Разумеется, наивно было бы полагать, что мадам де Версийяк попытается их осуществить без основательной причины. Особа эта прекрасно понимала, что память о старом де Шавайе заставит выступить окружающих в защиту его сына, если понадобится.
Вообще-то описанную ситуацию ещё нельзя было назвать войной, но стычки авангардов и разъездов происходили почти ежедневно. Так что это можно было бы назвать — ну, скажем, Фрондой. Например, мадам де Версийяк приходит в голову продать книги из библиотеки отца Эктора, полезные ему или Кок-Эрону. После чего Кок-Эрон обращается за помощью к кожаному мешку. Сей субъект, «поворчав», разрешает себя развязать и выделяет некую сумму, после чего Кок-Эрон с важностью расставляет книги на прежних полках. В другой раз новая хозяйка объявляет, что нужно быть миллионером, чтобы расплатиться с учителями Эктора, и отказывает им. После чего Кок-Эрон вихрем скачет во Вьенну, договаривается, и те на другой день возвращаются.
В таких условиях бедной женщине ничего, разумеется, не оставалось, как, негодуя, метаться по комнатам, бранить всех, попадавших под руку, грозить прибегнуть к закону и все такое прочее. Но ей так и не удалось найти источник ресурсов Кок-Эрона. Того самого Кок-Эрона, которого нельзя было победить ни ласками, ни угрозами. А слова мадам де Версийяк оказывали на него не больше эффекта, нежели жужжание стаи комаров над ухом каменного сфинкса.
Но тут вдруг несчастная женщина встретила помощника в своей неравной борьбе.
Через полгода после смерти старого маркиза замок посетил некий аббат. Добрая госпожа приняла его со всеми изъявлениями радости, восторга и с фонтаном улыбок и любезностей, дотоле за ней не замечавшимися. В продолжение трех дней замок ходил ходуном.
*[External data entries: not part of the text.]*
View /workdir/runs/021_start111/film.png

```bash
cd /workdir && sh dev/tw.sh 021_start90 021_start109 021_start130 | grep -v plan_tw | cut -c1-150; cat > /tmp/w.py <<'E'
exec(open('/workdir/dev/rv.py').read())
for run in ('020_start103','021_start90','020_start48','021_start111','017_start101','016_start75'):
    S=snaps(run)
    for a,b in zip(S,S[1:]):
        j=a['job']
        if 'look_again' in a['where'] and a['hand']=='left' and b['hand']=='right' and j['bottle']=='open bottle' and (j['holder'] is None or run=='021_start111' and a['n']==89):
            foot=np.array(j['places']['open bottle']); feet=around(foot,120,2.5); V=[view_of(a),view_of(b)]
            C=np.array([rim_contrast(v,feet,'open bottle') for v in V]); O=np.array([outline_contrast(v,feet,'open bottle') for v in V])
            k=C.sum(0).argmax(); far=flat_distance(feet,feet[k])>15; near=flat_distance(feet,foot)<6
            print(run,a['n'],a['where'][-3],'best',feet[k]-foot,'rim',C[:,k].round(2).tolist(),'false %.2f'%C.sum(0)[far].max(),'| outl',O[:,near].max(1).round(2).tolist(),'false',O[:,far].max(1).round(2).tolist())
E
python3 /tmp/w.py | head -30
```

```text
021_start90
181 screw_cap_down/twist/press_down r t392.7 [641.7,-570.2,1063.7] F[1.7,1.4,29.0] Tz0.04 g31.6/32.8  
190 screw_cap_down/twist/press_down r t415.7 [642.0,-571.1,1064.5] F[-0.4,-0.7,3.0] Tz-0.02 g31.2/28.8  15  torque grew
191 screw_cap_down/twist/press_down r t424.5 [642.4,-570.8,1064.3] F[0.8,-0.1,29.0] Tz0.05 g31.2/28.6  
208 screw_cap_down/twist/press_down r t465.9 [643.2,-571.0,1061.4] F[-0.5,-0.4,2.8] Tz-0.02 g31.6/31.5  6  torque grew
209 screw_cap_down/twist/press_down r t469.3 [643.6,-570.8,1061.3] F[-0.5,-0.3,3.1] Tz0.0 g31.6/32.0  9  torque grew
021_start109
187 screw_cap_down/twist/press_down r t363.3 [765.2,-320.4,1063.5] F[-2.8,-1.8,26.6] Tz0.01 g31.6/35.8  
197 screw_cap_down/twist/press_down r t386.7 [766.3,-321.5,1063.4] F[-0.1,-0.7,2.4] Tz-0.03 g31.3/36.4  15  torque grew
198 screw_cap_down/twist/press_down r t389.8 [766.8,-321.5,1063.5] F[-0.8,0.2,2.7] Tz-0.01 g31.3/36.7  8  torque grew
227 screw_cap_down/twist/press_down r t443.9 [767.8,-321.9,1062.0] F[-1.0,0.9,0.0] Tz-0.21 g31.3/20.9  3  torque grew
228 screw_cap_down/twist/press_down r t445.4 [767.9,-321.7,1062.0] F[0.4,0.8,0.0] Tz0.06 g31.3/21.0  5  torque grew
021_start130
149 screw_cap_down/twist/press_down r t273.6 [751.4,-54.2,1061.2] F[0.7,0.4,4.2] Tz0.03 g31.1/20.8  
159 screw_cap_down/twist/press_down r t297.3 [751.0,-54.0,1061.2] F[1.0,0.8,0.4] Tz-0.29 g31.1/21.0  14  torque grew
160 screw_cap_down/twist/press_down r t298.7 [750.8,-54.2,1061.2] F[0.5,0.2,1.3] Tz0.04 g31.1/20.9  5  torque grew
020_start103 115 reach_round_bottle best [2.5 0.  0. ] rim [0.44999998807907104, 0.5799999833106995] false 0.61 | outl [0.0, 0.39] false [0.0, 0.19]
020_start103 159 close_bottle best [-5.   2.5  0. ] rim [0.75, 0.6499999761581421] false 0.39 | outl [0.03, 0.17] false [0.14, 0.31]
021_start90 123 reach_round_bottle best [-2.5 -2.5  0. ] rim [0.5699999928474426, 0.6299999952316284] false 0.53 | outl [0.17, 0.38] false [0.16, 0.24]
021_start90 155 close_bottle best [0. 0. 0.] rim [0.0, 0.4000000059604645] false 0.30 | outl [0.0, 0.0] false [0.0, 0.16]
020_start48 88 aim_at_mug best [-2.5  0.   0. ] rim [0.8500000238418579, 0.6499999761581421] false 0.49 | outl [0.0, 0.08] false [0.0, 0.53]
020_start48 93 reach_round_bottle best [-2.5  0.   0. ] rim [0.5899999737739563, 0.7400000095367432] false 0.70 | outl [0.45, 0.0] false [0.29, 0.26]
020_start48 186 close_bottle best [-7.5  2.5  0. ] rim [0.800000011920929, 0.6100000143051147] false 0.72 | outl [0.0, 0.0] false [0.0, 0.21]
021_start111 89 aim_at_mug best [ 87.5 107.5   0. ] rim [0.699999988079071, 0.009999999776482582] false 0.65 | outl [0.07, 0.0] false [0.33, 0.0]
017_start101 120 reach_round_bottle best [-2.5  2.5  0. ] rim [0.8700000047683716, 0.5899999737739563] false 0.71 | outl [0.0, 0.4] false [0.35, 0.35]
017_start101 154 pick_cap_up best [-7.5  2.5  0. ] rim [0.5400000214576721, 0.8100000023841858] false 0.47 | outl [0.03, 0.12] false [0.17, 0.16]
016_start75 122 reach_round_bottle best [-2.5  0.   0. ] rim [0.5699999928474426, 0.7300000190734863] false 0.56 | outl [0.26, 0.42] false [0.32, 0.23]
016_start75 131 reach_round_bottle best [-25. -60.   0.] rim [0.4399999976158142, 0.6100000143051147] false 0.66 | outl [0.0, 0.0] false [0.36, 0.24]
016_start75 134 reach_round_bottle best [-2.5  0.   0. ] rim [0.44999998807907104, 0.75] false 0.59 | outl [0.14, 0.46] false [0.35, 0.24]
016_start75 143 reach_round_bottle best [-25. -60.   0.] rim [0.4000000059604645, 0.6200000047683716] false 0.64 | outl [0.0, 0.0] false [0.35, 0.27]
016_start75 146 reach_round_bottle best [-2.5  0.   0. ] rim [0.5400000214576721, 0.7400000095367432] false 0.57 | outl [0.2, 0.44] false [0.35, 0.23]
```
Отряды обойщиков оккупировали комнаты гостя, стремясь украсить их наилучшими обоями; плотники и краснодеревщики получили строгий наказ (и посулы, разумеется) изготовить лучшую мебель; каретники Вьенны трудились над каретой для прогулок аббата; команда поваров осела в замке самым прочным образом; дворецкий наполнил подвалы лучшими винами. Сама же бедная де Версийяк, нисколько не жалеемая этим персоналом, вынуждена была во все вмешиваться и наполнять помещения замка громким криком. Ибо праведный аббат, считавший — и вполне законно, — что все должно быть сделано наилучшим образом, никогда не находил, что сия заповедь прислугой выполнялась. Нет, воистину он был человек праведный!
Единственное, что поначалу смущало на фоне этой эйфории, — это происхождение аббата. Откуда он взялся и почему мадам де Версийяк с таким восторгом его приняла, оставалось загадкой. Видели, как он пришел пешком, однажды вечером, спокойно и с достоинством, как и полагается доброму сельскому кюре, возвращающемуся к своей пастве. Бедная мадам де Версийяк чуть не упала в обморок от радости, увидев его. Для начала они заперлись в комнате на целый час. И с того дня аббат поселился в замке, как человек, рассчитывающий пребывать там довольно длительное время.